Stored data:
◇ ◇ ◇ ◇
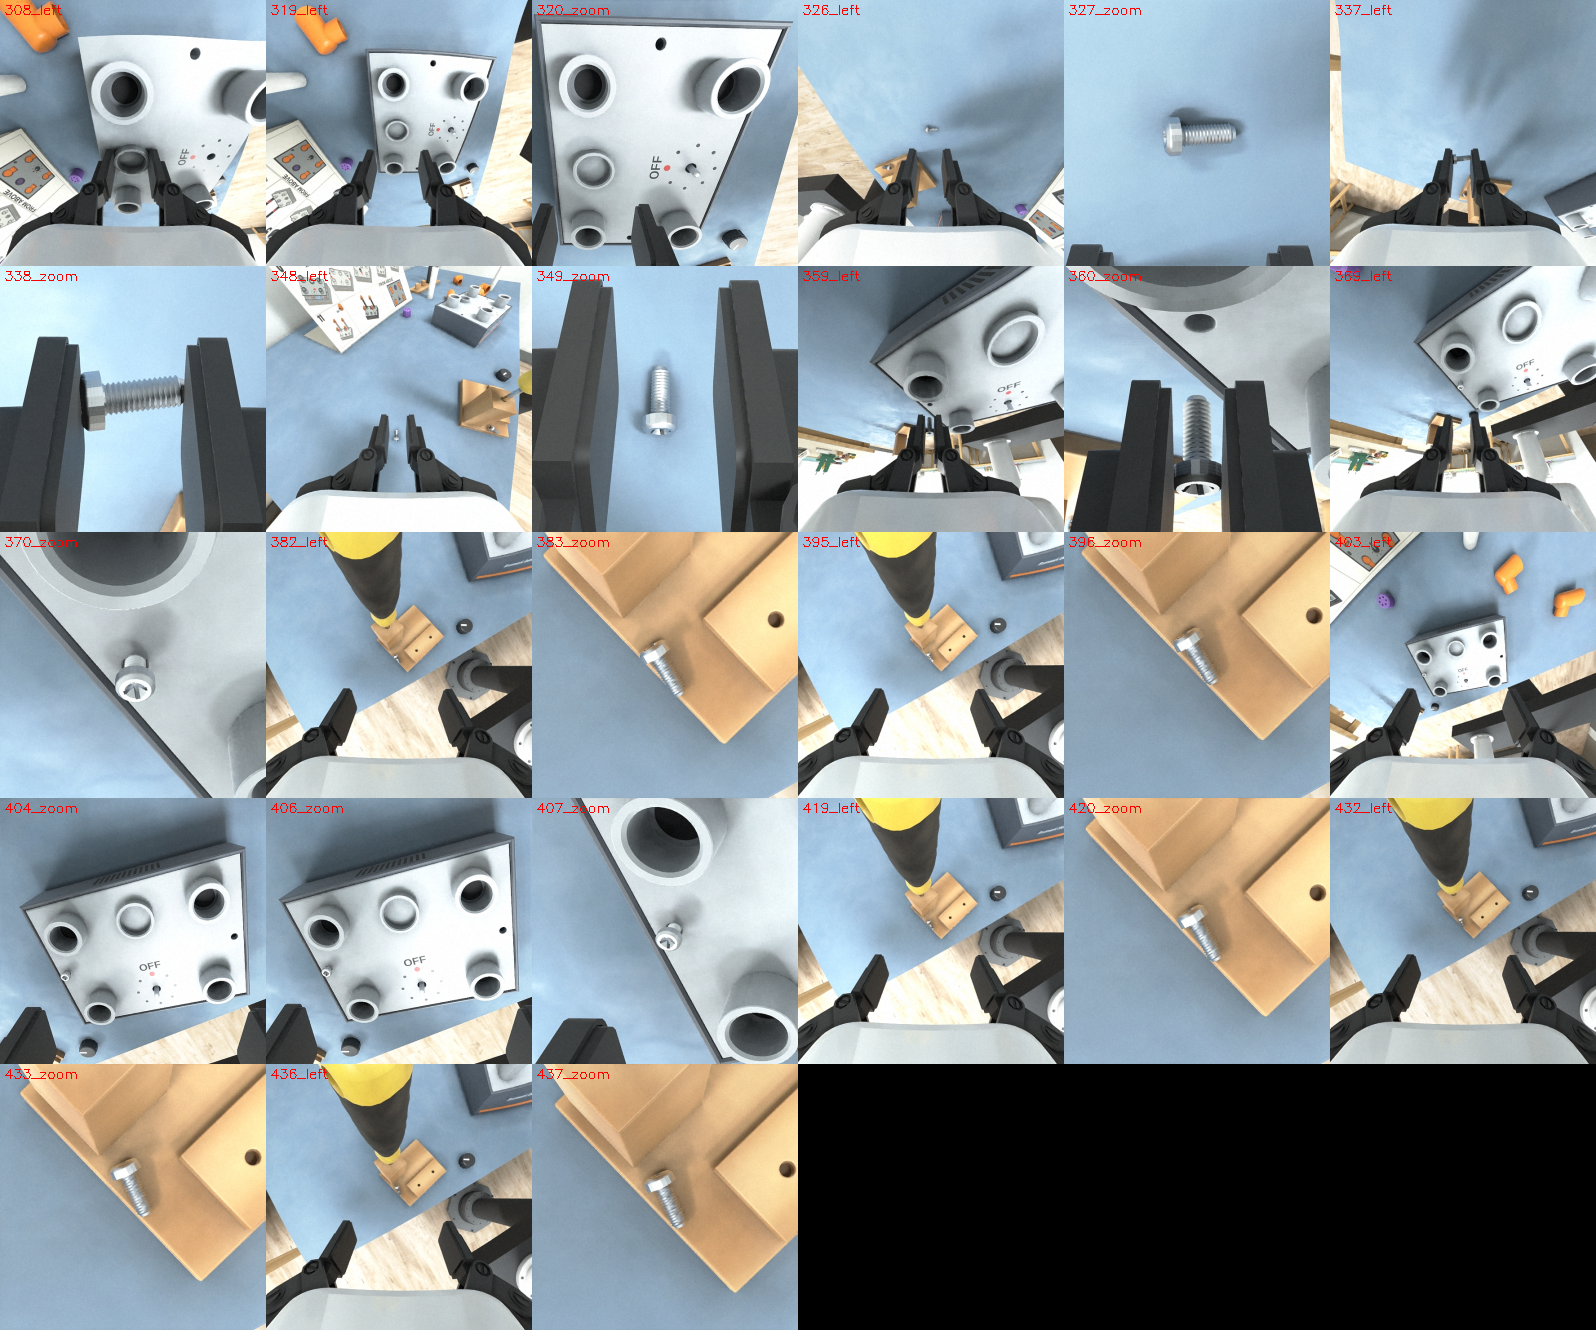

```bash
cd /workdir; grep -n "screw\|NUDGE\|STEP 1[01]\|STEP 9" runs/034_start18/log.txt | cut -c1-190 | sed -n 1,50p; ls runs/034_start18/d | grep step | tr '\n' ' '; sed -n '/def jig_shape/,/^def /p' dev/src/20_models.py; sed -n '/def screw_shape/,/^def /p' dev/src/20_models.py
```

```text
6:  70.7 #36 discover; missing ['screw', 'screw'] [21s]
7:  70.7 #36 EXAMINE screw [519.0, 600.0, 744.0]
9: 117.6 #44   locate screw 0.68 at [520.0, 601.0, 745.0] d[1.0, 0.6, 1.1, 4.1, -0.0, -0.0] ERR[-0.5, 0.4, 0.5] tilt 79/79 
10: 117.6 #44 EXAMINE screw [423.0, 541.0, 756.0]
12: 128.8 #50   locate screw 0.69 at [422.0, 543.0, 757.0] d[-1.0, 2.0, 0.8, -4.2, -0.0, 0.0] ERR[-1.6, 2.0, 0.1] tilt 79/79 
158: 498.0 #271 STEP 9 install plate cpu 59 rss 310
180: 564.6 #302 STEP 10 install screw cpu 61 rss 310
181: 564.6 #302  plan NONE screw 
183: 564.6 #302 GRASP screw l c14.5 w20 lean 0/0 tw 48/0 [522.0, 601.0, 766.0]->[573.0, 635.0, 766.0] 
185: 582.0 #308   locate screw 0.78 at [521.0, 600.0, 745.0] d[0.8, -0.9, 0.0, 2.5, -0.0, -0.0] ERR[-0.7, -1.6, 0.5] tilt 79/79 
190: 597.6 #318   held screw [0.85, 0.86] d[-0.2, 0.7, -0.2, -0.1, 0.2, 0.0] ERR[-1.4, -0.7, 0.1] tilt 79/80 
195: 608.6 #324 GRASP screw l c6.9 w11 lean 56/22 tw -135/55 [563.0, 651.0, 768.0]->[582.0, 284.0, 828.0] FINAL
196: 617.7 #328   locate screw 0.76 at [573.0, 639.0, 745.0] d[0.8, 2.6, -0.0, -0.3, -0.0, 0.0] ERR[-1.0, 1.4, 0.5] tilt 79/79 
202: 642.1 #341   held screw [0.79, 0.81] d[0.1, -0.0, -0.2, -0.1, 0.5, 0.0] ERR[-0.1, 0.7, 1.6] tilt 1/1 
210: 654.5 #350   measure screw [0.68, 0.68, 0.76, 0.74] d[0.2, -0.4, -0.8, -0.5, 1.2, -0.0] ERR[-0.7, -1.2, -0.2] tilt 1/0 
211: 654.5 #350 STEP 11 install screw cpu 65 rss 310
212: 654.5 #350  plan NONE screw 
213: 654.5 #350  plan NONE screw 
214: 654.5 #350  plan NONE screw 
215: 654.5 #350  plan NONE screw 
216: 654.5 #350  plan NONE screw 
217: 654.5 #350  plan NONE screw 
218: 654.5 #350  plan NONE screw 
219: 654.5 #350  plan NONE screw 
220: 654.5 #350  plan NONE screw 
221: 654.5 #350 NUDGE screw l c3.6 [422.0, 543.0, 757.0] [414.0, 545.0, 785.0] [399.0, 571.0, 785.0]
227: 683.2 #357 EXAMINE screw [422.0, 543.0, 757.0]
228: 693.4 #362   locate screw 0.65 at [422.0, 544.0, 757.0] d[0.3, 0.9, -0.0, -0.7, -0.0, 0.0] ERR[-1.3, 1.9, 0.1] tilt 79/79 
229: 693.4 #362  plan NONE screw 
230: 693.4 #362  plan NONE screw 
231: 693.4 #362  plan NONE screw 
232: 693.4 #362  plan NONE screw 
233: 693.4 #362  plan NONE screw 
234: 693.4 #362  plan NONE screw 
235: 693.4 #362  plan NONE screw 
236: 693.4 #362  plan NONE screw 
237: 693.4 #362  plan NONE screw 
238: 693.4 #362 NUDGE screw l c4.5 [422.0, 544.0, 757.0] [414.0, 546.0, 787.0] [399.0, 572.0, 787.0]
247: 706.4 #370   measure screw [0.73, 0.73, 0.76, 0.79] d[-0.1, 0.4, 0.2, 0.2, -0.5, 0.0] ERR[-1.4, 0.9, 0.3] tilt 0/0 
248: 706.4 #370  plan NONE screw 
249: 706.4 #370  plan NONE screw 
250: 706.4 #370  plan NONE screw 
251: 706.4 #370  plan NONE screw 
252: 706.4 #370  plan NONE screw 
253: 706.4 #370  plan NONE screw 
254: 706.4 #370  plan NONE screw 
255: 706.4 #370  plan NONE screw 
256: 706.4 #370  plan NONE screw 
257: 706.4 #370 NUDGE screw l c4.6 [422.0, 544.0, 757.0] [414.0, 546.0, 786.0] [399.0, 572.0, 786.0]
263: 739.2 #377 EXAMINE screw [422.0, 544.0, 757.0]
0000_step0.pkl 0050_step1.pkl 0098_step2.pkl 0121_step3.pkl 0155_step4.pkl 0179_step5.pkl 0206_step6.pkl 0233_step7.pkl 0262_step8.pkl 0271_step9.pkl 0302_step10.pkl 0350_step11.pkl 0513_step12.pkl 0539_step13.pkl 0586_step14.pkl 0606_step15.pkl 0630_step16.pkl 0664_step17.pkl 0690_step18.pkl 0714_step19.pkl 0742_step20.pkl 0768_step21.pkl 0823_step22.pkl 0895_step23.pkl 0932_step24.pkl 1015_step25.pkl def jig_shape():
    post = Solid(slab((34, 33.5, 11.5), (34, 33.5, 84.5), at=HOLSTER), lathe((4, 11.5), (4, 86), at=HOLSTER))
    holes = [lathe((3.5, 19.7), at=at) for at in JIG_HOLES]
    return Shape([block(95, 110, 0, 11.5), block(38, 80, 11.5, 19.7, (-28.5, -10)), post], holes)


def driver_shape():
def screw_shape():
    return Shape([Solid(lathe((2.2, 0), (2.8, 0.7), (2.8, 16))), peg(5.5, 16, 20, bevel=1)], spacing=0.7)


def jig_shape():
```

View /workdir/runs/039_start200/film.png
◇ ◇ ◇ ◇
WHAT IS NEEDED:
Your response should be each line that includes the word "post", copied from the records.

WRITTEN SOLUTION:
    post = Solid(slab((34, 33.5, 11.5), (34, 33.5, 84.5), at=HOLSTER), lathe((4, 11.5), (4, 86), at=HOLSTER))
    return Shape([block(95, 110, 0, 11.5), block(38, 80, 11.5, 19.7, (-28.5, -10)), post], holes)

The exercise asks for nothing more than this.